Пшаури никак не реагировал на уговоры и вообще никак не дал понять, что слышит, а продолжал делать глубокие ритмичные вдохи, словно хотел надышаться воздухом до отвращения. Наконец он поднял голову и скользнул безмятежно-спокойным взглядом мимо лежавшего Скаллика по направлению к берегу, преимущественно плоскому, за исключением его северной оконечности, где на фоне покрытых языками льда скалистых утесов тихо дымился вулкан Черный огонь.

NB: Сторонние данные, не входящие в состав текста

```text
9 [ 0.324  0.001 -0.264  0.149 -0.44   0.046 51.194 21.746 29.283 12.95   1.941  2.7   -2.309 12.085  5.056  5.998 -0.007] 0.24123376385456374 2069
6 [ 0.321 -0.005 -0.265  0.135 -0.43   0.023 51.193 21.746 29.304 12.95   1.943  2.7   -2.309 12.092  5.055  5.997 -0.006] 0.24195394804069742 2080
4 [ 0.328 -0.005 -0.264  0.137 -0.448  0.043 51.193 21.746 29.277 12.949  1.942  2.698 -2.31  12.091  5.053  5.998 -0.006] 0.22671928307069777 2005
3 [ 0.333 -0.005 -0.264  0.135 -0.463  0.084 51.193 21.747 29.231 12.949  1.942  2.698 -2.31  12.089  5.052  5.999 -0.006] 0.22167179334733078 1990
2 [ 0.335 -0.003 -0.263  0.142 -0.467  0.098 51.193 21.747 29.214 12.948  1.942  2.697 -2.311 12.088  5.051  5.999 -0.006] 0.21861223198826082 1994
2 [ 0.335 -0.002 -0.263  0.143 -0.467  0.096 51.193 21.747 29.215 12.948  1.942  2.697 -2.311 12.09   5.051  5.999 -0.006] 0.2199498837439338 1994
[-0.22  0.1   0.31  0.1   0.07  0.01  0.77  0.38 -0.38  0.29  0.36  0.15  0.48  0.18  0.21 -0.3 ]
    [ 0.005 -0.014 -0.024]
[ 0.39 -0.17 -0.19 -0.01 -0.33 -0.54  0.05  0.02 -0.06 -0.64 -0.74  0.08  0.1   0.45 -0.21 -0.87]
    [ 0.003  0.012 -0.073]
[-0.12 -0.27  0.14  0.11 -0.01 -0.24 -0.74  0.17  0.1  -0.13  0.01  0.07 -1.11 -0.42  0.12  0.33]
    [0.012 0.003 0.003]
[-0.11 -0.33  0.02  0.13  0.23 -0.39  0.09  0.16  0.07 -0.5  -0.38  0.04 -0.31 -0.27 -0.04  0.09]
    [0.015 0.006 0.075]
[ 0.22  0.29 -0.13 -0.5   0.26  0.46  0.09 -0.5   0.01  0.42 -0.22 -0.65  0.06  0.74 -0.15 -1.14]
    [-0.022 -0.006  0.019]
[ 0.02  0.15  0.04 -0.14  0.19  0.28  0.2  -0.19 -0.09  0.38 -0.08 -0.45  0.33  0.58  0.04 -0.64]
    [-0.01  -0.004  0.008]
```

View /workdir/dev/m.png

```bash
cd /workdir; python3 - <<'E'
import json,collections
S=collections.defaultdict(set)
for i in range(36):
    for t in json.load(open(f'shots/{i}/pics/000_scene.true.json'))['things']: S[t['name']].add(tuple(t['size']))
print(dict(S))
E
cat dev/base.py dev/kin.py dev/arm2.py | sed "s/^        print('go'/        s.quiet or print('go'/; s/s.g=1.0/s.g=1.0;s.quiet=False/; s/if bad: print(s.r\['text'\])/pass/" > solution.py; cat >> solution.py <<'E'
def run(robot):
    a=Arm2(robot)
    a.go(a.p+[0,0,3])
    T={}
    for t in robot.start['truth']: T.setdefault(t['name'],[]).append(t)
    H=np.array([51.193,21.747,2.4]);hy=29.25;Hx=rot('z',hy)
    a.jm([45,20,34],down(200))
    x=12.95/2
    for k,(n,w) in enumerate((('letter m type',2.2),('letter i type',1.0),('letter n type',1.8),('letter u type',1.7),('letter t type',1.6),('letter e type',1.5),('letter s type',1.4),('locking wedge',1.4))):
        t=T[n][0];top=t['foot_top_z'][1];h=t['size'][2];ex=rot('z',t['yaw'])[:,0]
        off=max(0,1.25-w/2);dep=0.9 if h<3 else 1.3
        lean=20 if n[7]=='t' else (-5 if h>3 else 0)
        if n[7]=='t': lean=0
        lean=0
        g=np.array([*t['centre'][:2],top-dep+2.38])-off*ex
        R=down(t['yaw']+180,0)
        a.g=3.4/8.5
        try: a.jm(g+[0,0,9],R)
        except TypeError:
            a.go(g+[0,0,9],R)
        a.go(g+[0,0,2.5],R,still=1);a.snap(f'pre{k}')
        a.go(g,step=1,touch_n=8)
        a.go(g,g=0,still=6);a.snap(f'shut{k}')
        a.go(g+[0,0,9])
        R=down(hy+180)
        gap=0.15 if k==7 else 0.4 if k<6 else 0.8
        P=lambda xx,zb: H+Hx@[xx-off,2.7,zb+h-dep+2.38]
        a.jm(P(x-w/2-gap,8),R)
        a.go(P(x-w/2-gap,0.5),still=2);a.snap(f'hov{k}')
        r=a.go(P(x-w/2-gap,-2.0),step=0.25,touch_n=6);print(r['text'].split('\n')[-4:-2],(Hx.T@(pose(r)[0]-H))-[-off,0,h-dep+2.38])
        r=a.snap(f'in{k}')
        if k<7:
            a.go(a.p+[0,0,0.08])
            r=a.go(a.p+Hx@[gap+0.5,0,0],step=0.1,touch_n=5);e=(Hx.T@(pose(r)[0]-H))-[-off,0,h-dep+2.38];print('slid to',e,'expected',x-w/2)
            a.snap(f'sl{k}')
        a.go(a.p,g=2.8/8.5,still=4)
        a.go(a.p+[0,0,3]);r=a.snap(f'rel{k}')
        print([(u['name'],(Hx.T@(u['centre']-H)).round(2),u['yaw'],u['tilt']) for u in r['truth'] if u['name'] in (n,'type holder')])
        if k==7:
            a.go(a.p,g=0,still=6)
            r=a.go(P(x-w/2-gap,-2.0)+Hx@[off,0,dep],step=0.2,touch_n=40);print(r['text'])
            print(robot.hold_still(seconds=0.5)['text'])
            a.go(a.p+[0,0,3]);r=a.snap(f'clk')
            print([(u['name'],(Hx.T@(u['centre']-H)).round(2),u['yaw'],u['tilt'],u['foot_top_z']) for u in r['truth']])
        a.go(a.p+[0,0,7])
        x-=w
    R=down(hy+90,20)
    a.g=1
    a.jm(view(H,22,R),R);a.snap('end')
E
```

Затем взгляд его переместился выше, туда, где почти над самой вершиной вулкана плыли пять аккуратных облачков, нарядных, как снежно-парусные галеоны.

Скаллик, проследив за его взглядом, выпалил:

– Готов поклясться, что уже видел эти самые облака. Пшаури выпустил из легких воздух и отсутствующим голосом, словно сквозь сон, спросил:

– Ты что же думаешь, у облаков, как у людей и кораблей, есть души?

– А почему бы и нет? – ответил Скаллик. – Думаю, что души есть у всего, кроме блох. Однако как бы там ни было, а эти облака к перемене погоды.

Но Пшаури уже смотрел на южную оконечность острова, где под прикрытием хрустальных утесов сгрудились желтые и красные крыши Соленой Гавани; за ними был виден горб виселичного холма, а еще дальше – игла Эльвенхольма. Выражение его лица почти не менялось, и все же внимательный наблюдатель заметил бы, что помимо отрешенного спокойствия в нем появилась торжественность человека, который, возможно, в последний раз видит этот берег.